8.1 PURCHASER must approve all deviations, substitutions, or exceptions to this ORDER, in writing, by use of e-mail, fax or letter, and later confirmed with an ORDER SUPPLEMENT. If a specific product or its equal is called for in this ORDER, PURCHASER must approve the proposed equal in writing. Where there is any question concerning the use of materials, products, equipment or devices not manufactured by SELLER, which must be used to comply with this ORDER, SELLER shall obtain and follow the recommendations of the manufacturer regarding the use.



9.1 PURCHASER shall have the right to make changes to the quantity and quality of the GOODS and to make changes to the specifications and drawings for GOODS covered by this ORDER. If SELLER believes that such changes affect the ORDER PRICE or delivery of the GOODS, SELLER shall notify PURCHASER in writing (with complete supporting documentation) within ten (10) calendar days after receipt of PURCHASER’S written notice of change. Unless the SELLER presents to PURCHASER a written request for adjustment in the ORDER PRICE or delivery by SELLER within ten (10) calendar days after receipt of PURCHASER’S written notice of a change, the SELLER shall be conclusively deemed to have waived all claims against the PURCHASER with respect thereto. However, SELLER shall not perform any change unless authorized in writing by PURCHASER.

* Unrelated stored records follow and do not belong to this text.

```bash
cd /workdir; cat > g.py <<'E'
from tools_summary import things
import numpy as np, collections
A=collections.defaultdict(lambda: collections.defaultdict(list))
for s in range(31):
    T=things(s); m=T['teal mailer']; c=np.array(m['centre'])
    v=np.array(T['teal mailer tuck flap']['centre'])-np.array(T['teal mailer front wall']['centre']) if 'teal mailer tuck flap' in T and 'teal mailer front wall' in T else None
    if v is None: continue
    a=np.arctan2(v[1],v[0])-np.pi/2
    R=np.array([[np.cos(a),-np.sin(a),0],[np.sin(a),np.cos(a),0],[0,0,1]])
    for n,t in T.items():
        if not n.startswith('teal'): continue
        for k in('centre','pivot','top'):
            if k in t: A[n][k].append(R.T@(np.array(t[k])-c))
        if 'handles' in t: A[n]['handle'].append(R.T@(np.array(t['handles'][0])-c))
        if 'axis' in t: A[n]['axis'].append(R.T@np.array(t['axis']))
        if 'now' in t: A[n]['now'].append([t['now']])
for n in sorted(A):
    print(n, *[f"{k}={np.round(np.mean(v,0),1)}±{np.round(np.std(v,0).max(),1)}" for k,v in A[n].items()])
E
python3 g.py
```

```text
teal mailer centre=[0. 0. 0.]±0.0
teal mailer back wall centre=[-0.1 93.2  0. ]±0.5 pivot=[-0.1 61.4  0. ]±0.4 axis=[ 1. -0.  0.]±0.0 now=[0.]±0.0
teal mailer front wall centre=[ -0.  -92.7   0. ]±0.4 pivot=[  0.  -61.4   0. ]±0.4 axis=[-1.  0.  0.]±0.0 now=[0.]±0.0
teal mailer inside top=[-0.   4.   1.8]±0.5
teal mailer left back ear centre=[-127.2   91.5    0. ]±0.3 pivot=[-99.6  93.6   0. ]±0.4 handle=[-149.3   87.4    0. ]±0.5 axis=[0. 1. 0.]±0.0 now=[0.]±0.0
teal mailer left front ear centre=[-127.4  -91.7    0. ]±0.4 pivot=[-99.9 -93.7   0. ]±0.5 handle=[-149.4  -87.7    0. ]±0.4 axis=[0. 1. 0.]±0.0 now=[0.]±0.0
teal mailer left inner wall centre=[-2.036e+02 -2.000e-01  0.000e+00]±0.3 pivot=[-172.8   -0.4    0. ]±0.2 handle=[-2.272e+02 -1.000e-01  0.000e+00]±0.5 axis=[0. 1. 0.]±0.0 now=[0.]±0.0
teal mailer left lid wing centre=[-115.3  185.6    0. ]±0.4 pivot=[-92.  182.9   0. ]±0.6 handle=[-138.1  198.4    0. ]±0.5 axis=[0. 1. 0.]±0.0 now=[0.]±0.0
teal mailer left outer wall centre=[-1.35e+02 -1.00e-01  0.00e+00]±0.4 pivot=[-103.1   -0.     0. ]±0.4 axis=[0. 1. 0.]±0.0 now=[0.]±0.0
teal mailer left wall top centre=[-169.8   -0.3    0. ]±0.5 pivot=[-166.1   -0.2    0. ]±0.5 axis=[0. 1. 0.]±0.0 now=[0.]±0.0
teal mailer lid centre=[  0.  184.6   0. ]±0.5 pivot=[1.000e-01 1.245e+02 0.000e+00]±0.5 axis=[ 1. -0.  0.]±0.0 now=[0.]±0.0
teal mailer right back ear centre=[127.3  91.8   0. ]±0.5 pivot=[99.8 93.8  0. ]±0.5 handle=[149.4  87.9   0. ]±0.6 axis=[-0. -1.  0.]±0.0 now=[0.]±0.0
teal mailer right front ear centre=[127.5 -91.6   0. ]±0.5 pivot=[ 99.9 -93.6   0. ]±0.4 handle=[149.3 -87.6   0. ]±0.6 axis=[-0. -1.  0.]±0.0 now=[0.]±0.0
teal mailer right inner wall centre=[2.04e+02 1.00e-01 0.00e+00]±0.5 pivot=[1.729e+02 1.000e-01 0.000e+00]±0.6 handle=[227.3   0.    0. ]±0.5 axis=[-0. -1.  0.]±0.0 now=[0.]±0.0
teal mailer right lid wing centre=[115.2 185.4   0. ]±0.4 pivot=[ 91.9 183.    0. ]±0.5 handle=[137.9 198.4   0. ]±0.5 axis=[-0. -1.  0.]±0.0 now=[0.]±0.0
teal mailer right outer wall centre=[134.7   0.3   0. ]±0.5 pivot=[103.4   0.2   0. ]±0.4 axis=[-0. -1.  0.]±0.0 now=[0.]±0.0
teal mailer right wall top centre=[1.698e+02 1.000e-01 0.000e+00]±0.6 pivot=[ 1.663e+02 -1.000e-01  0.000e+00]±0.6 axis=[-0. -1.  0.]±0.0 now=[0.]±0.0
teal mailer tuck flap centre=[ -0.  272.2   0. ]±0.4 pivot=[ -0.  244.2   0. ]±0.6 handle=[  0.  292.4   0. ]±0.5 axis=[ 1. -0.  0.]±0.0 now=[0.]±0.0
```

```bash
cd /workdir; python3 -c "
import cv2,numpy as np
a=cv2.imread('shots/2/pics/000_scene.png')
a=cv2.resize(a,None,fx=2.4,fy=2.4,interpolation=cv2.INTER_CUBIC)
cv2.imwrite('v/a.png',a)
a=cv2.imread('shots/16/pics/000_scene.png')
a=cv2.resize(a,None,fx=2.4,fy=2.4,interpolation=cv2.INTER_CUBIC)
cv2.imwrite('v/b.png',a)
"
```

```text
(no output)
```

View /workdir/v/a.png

9.2 PURCHASER and SELLER shall mutually agree in writing upon any adjustment pursuant to this Article to reflect the extent, if any, that such change has resulted in an increase or decrease in the ORDER PRICE and/or a delay or acceleration of the delivery date. SELLER shall not suspend performance of the unaffected portion of the GOODS under this ORDER while PURCHASER and SELLER are in the process of making any such change. If released in writing by PURCHASER, SELLER shall comply with and perform such change in accordance with the terms of this ORDER during the time SELLER and PURCHASER are working to mutually agree upon an equitable adjustment in the ORDER PRICE or delivery or both. Failure to come to agreement on the change on the ORDER PRICE or delivery date shall not be an excuse for nonperformance by SELLER. In the event any such change or alteration results in a reduction in SELLER’S scope of work, no allowance shall be made to SELLER for damages, including loss of anticipated profits.

9.3 No agreement or understanding modifying the conditions or terms of this ORDER shall be binding upon PURCHASER, nor will PURCHASER pay compensation, unless the agreement or understanding is made in writing via a CHANGE ORDER. This CHANGE ORDER shall be deemed to be incorporated into the ORDER and to be complete and final and to include the accumulative effect of any previously agreed to CHANGE ORDERS with respect to both cost and time.

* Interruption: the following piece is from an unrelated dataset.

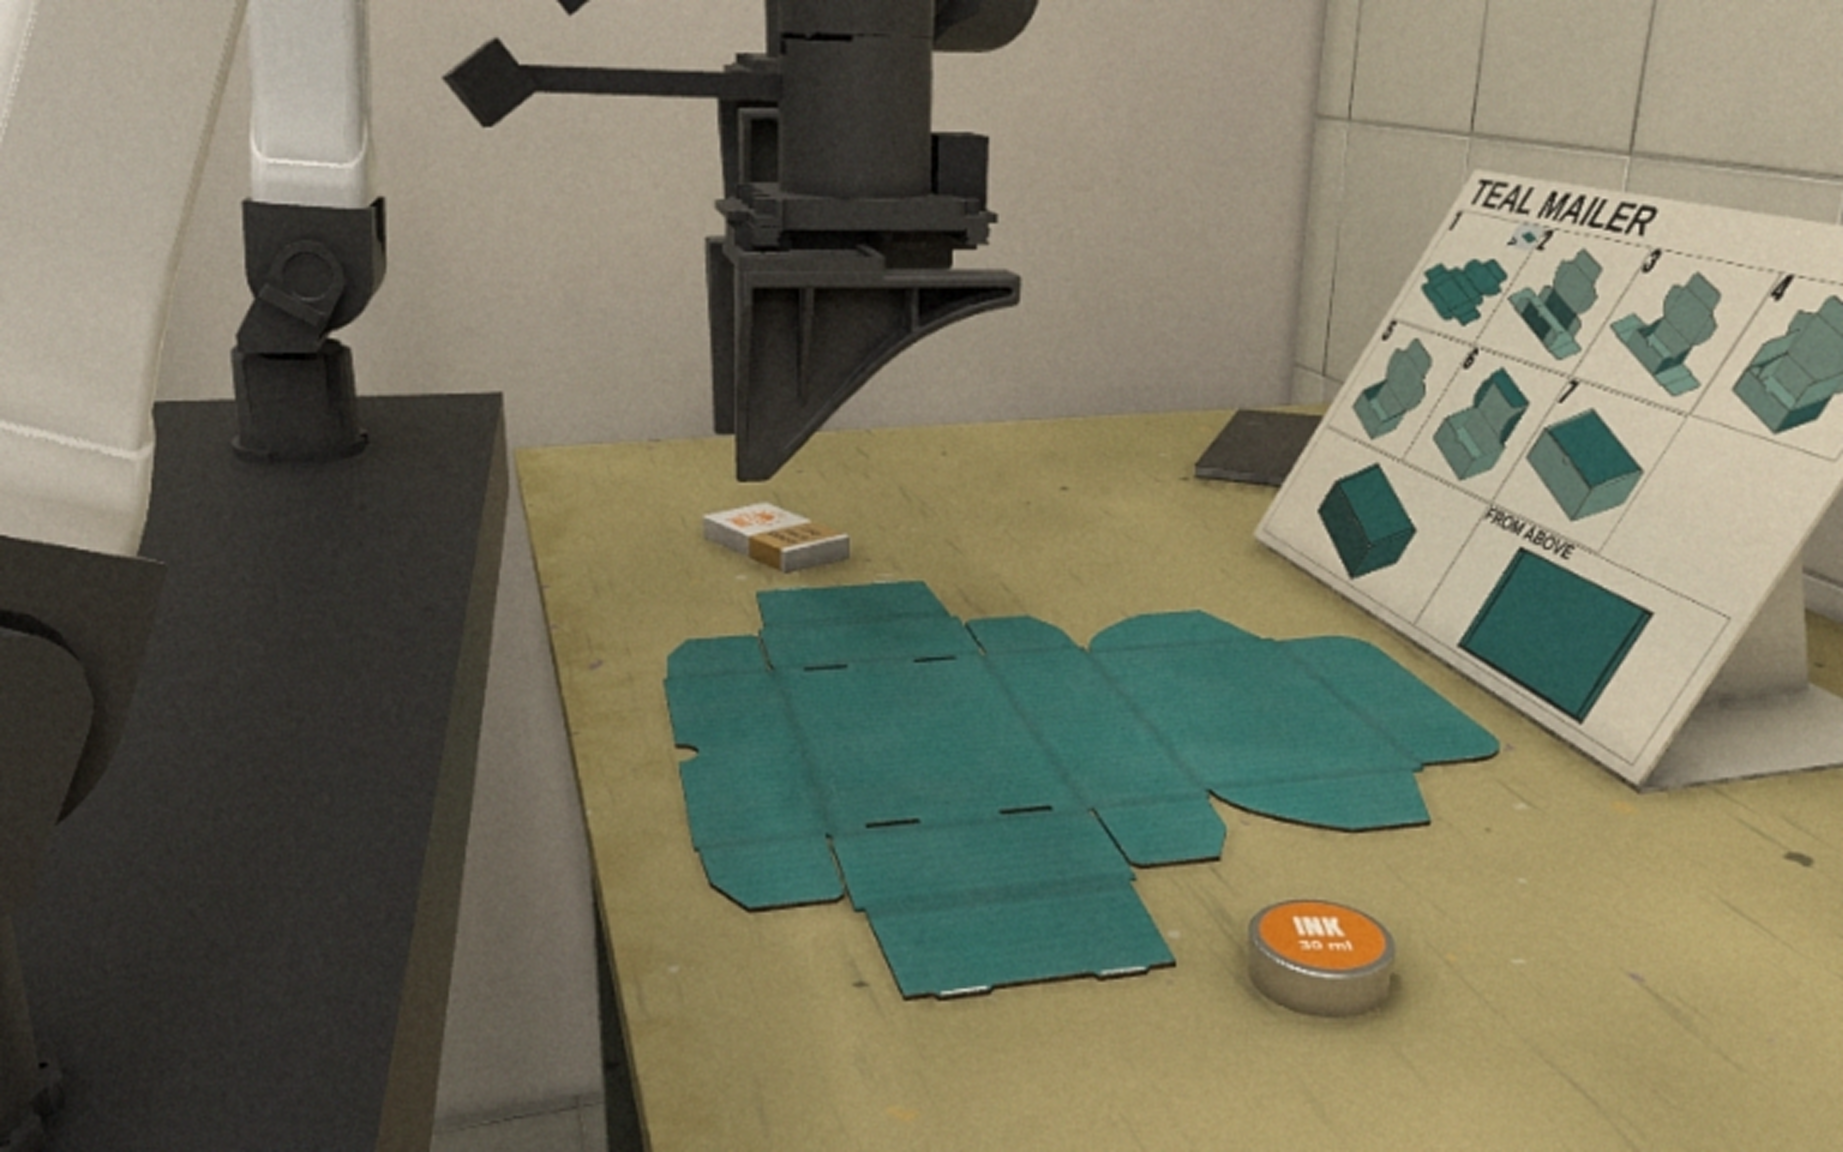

9.4 Should SELLER consider itself entitled to any claim for additional compensation or extension of schedule for any reason other than described in section 9.1 above, SELLER shall, as a condition precedent to SELLER’s right to make a claim for such additional compensation or extension of schedule, do the following:

(a) within ten (10) calendar days after such event has arisen, notify PURCHASER in writing of the same; and

(b) within ten (10) calendar days after such notification, submit in writing to PURCHASER a detailed accounting of any additional compensation or extension of time to which SELLER considers itself entitled so that PURCHASER may properly evaluate such claim.

9.6 It being understood that any failure to comply with any requirement as stipulated in this Article shall forfeit any rights SELLER may have in respect of such additional compensation or extension of time.

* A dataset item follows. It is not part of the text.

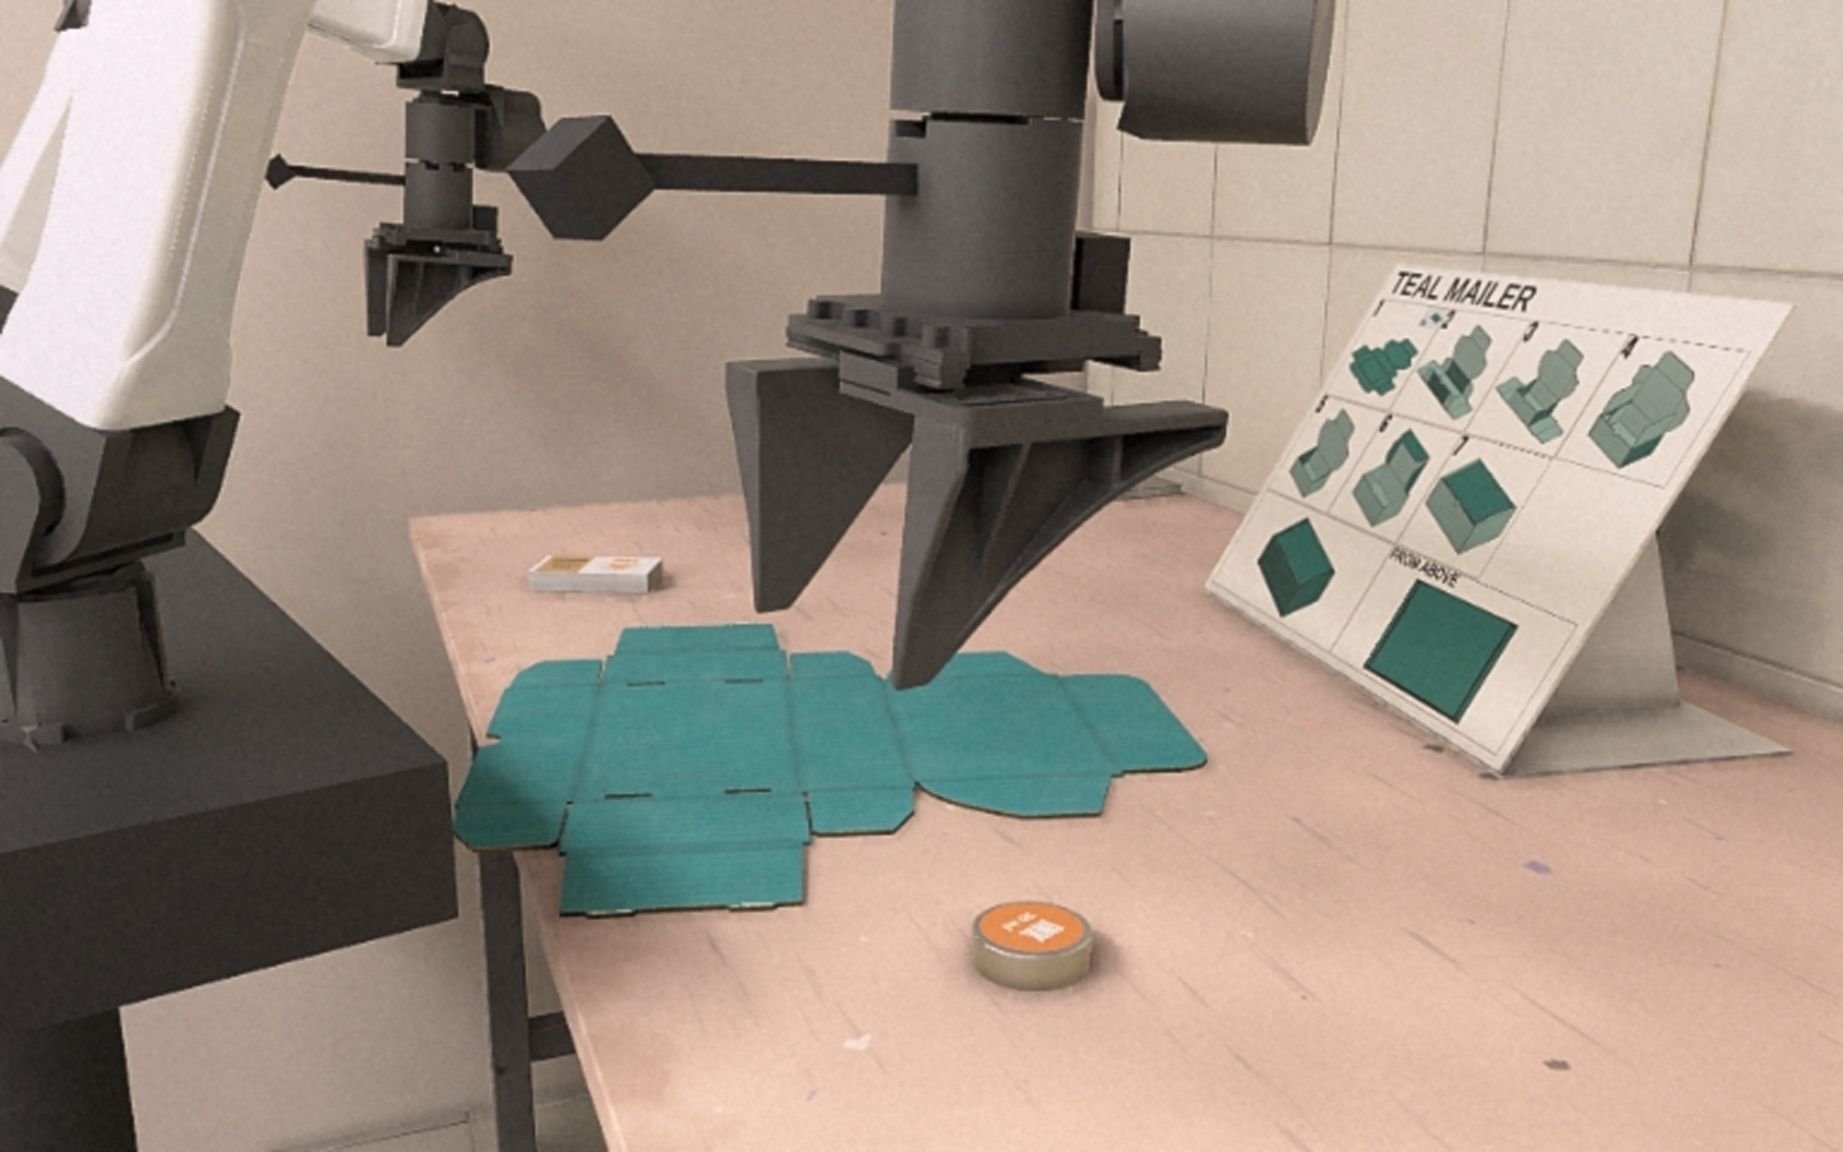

10.1 All taxes and duties levied on or charged to PURCHASER as a result of the ORDER or the performance thereof, shall be for SELLER’s account, unless otherwise specified in the ORDER. SELLER shall invoice PURCHASER for such taxes based on the delivery location of the GOODS and such taxes shall be listed as a separate line item on SELLER’s invoices.

10.2 SELLER hereby accepts exclusive liability for, and shall release, indemnify, defend and hold harmless PURCHASER against liability for the payment of any and all taxes, contributions for unemployment insurance, old age pensions or annuities, or any other purposes now or hereafter imposed by any government authority, in connection with this order.



11.1 PURCHASER shall have the right to withhold payment from SELLER for any amounts owed by SELLER to PURCHASER under this or any other agreement and to offset payments due to SELLER with such amounts. PURCHASER may withhold disputed amounts invoiced by SELLER until such disputes are resolved according to the dispute resolution procedures outlined herein.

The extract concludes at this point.